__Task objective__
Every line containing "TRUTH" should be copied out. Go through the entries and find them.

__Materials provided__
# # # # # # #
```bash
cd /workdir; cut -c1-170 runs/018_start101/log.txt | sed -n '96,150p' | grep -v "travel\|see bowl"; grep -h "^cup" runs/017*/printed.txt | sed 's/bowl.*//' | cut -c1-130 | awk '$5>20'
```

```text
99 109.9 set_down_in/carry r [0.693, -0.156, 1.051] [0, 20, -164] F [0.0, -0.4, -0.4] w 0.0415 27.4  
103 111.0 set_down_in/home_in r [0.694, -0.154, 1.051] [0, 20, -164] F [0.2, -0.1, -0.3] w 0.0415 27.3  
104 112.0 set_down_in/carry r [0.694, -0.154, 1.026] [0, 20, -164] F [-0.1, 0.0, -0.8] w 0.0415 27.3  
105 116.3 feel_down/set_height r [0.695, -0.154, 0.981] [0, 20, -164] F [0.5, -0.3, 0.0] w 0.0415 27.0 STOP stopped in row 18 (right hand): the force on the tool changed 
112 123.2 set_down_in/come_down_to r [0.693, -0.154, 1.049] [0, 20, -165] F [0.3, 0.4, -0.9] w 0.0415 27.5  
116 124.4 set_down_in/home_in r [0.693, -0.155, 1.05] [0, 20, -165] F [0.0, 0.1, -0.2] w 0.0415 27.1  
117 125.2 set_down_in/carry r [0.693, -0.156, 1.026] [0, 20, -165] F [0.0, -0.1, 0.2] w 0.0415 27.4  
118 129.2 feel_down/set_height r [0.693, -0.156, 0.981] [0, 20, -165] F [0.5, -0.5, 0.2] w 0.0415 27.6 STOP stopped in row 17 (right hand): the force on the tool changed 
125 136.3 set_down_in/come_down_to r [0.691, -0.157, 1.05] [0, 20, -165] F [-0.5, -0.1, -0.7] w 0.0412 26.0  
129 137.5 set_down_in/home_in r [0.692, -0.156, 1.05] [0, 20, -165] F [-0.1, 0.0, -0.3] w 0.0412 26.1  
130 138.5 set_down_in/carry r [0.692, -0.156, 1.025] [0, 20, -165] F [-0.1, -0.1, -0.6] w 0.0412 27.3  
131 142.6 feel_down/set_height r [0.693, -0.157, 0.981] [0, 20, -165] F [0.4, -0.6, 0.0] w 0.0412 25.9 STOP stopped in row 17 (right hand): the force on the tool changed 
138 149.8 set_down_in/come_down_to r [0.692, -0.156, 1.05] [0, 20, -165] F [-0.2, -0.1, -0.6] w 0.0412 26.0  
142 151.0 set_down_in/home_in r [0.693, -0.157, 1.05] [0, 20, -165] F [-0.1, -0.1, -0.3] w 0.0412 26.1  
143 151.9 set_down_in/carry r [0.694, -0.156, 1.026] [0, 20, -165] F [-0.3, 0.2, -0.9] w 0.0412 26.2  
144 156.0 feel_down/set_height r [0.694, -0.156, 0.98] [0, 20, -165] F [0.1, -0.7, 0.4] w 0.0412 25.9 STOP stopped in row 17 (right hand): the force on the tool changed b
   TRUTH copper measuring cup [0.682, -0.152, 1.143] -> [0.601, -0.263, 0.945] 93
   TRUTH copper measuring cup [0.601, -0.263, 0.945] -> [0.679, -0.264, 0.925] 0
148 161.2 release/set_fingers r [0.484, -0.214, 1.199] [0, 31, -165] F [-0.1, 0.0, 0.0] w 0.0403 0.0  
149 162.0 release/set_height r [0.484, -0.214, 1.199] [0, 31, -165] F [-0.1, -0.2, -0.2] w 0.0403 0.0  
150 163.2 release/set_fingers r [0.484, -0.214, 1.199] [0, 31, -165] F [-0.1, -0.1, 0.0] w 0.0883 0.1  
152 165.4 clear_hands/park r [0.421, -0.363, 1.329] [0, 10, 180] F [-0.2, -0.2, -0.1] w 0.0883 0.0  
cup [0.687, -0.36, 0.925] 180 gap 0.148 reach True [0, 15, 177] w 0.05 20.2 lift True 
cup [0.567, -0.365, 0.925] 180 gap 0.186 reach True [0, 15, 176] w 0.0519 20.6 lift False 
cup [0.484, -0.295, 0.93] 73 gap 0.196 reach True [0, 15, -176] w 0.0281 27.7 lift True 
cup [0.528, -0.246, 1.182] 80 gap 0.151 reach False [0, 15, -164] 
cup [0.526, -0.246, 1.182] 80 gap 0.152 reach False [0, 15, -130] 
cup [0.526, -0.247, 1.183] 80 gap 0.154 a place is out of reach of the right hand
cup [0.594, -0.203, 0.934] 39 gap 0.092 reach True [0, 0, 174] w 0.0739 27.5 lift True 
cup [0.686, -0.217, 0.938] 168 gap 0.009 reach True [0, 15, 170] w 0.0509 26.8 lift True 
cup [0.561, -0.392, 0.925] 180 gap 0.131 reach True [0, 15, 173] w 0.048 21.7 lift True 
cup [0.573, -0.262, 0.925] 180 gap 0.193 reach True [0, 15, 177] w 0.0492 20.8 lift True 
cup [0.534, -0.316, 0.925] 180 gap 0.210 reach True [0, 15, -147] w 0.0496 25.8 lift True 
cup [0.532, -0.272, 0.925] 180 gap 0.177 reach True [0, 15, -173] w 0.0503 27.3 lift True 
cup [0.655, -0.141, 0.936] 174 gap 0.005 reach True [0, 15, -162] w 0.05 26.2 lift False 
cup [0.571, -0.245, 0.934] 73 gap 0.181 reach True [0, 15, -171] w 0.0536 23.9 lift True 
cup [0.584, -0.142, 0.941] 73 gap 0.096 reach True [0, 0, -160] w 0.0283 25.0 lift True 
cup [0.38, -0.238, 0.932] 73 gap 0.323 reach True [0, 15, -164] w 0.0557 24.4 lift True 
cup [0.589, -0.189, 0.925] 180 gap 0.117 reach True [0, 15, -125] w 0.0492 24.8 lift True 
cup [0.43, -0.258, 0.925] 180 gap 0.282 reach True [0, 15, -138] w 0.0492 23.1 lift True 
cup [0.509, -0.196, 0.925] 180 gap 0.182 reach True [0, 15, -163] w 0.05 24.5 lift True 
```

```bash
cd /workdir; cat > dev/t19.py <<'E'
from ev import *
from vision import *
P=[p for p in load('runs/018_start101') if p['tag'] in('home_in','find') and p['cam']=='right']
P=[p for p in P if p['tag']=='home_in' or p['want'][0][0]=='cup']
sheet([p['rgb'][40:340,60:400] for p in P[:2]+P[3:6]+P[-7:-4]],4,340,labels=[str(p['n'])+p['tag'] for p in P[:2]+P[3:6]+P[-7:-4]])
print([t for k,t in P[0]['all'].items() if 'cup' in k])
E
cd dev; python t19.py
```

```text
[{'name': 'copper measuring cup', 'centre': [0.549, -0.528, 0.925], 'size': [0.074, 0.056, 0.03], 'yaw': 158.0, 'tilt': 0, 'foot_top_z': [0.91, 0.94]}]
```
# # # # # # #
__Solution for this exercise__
   TRUTH copper measuring cup [0.682, -0.152, 1.143] -> [0.601, -0.263, 0.945] 93
   TRUTH copper measuring cup [0.601, -0.263, 0.945] -> [0.679, -0.264, 0.925] 0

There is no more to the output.